The wealth effect of this round of altcoin season is indeed the weakest. You might still be holding onto spot assets that are stuck, still holding onto TRUMP bought at 50U in mid-January, and the world coin hanging at the 10U peak has halved, and BANANA, which has lost half its value, while buying BTT which has dropped a zero due to Sun Ge. Speaking of Sun Yuchen, he has always been a 'topic generator' in the crypto world. He previously bid on a lunch with Buffett but then canceled at the last minute, being called 'Sun the Harvester' by many, and even the SEC has sued him. But you see, he can walk out of so many controversies and send Tron to the US stock market.
However, you can listen to Sun's words, but do not approach Sun's coins with faith, 'the preacher' and 'the harvester'.
There is a thin line between them, and this line is called 'trust'.
Let's take a look at Fil, once the leader of the storage industry. I believe three years and three years, many people are stuck holding it, from a peak of $238 in 2021 to a range of $2.5-3 in 2025, and the miner market crashed accordingly. Early miners sold for tens of thousands to hundreds of thousands (e.g., a 96T miner was about 140,000).
Some of its miners are suspected of false advertising, such as Hubei Blizzard Cloud and others being exposed for overselling computing power by more than ten times. Users' actual mining returns are far lower than promised, and there are even issues with the transparency of miner delivery and operation. Such incidents severely damage FIL's market reputation, and institutions and large holders generally avoid it, but currently, second-hand miner prices have dropped to 800 yuan with no one interested. Daily selling pressure of 500,000 FIL (about $1.25 million) is hard to sustain in a bear market, leading to liquidity exhaustion, a typical capital harvesting! FIL's ideal of a storage revolution is still worthy of respect, but as an investment target, it has entered a death spiral. In the wave of financial reform, you either become a wave rider or are drowned by the tide!
Everyone should have noticed the recent hotspots, meme launch platform pump and bonk are rising. Pump's first buyback was $2.1 million, expected annual buyback is $200 million, and the buyback pump is meant to offload to large exchanges. The bonk series meme's useless, ani, and others surged before nearly halving. Among them, ani is an AI meme concept by Musk.
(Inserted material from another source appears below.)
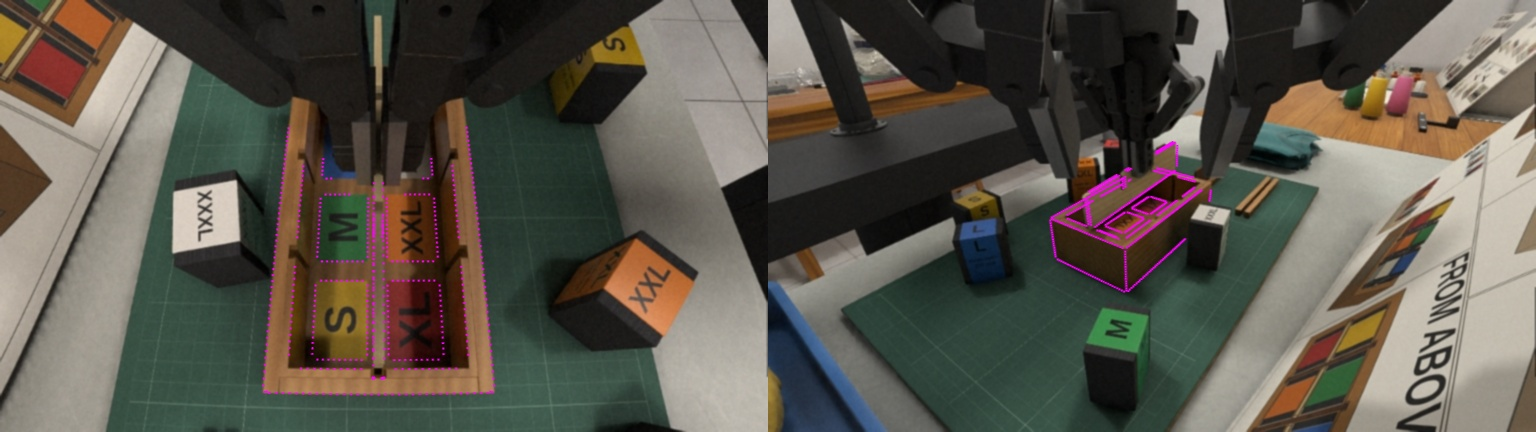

Faith and structural games intertwine, with institutions and retail investors having different mindsets. During this period, some people will enjoy the tremendous compounding of time. However, due to human greed for more and faster, coupled with various uncertainties, few retail investors can reap the dividends.
So what I want to say is that the so-called 'good start and good finish' is never about predicting high and low points, but whether you have a mature methodology to cope with a bull market.